La présidente du tribunal a désigné Mme Mathou pour statuer sur les demandes de référé.
Considérant ce qui suit :
1. Aux termes du premier alinéa de l’article L. 521-1 du code de justice administrative : « Quand une décision administrative, même de rejet, fait l’objet d’une requête en annulation ou en réformation, le juge des référés, saisi d’une demande en ce sens, peut ordonner la suspension de l’exécution de cette décision, ou de certains de ses effets, lorsque l’urgence le justifie et qu’il est fait état d’un moyen propre à créer, en l’état de l’instruction, un doute sérieux quant à la légalité de la décision. ». En vertu de l’article L. 522-3 du même code, le juge des référés peut, par une ordonnance motivée, rejeter une requête sans instruction ni audience lorsque la condition d’urgence n’est pas remplie ou lorsqu’il apparaît manifeste, au vu de la demande, que celle-ci ne relève pas de la compétence de la juridiction administrative, qu’elle est irrecevable ou qu’elle est mal fondée.

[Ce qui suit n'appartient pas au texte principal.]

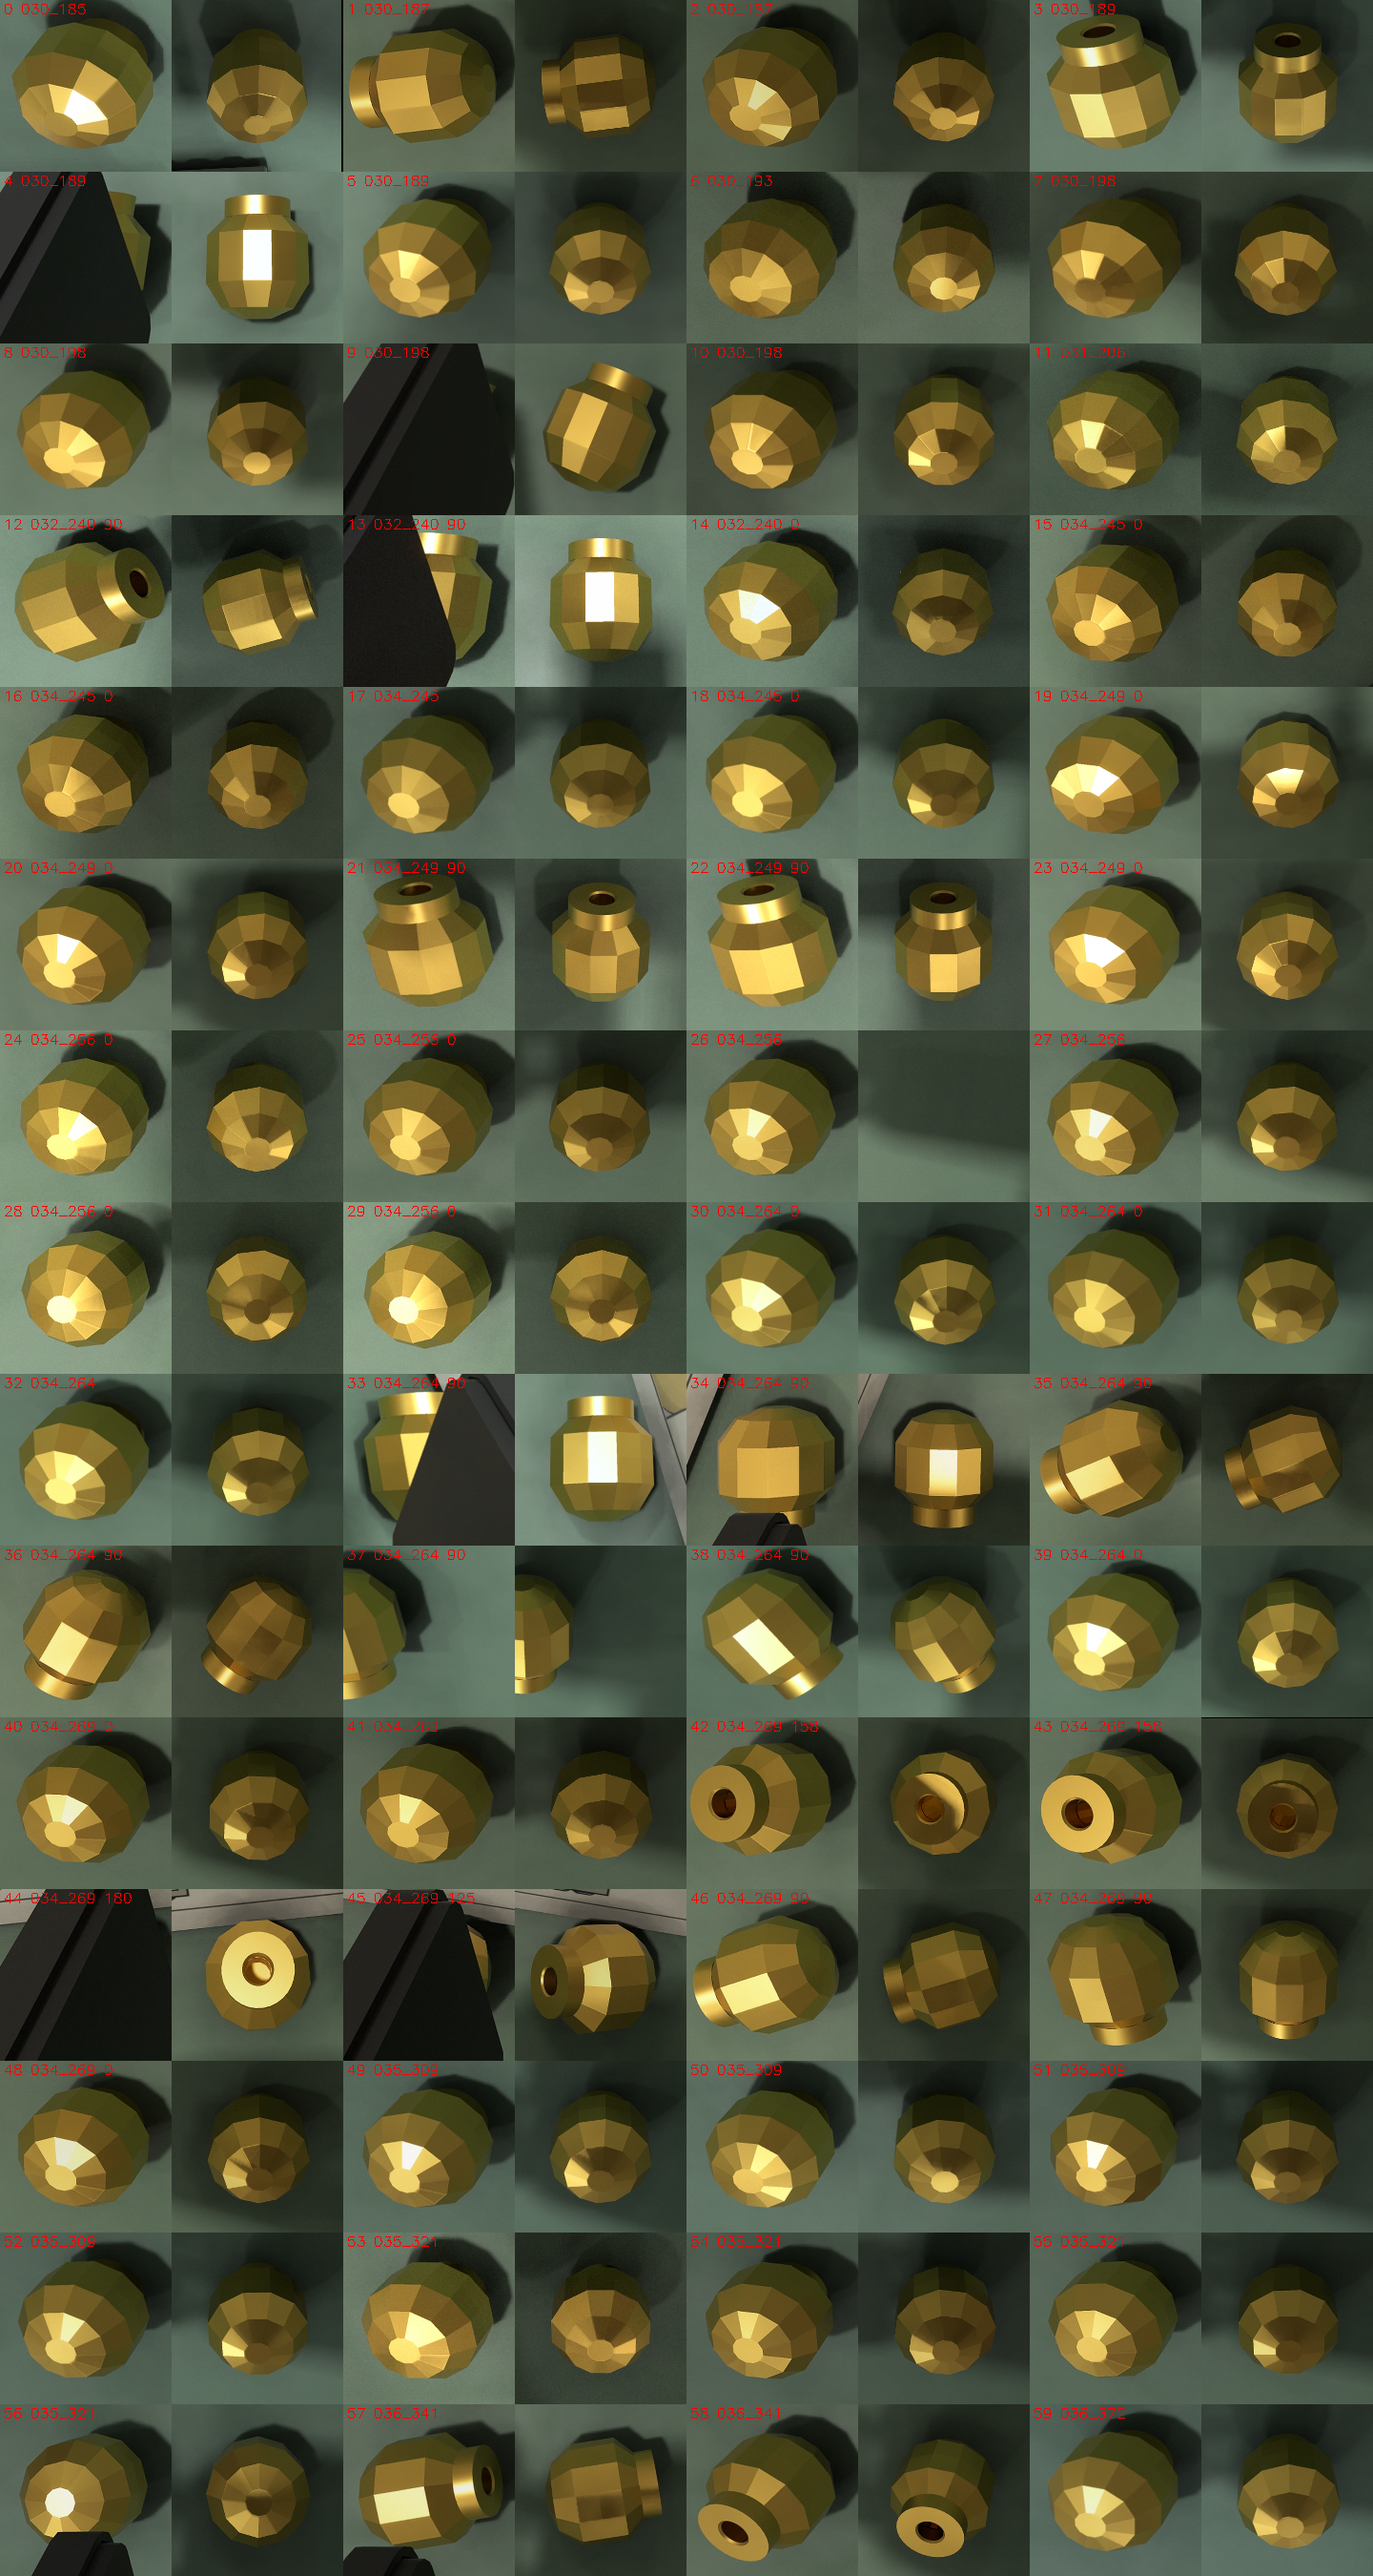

2. Aux termes de l’article L. 224-2 du code de la route : « (…) I.-Le représentant de l’Etat dans le département peut, dans les soixante-douze heures de la rétention du permis prévue à l’article L. 224-1, ou dans les cent vingt heures pour les infractions pour lesquelles les vérifications prévues aux articles L. 234-4 à L. 234-6 et L. 235-2 ont été effectuées, prononcer la suspension du permis de conduire lorsque : / 3° Le véhicule est intercepté, lorsque le dépassement de 40 km/ h ou plus de la vitesse maximale autorisée est établi au moyen d’un appareil homologué ;(…) II.-La durée de la suspension du permis de conduire ne peut excéder six mois. Cette durée peut être portée à un an en cas d’accident de la circulation ayant entraîné la mort d’une personne ou ayant occasionné un dommage corporel, de refus d’obtempérer commis dans les conditions prévues à l’article L. 233-1-1, de conduite sous l’empire d’un état alcoolique, de conduite après usage de substances ou plantes classées comme stupéfiants et de refus de se soumettre aux épreuves de vérification prévues aux articles L. 234-4 à L. 234-6 et L. 235-2. (…) ».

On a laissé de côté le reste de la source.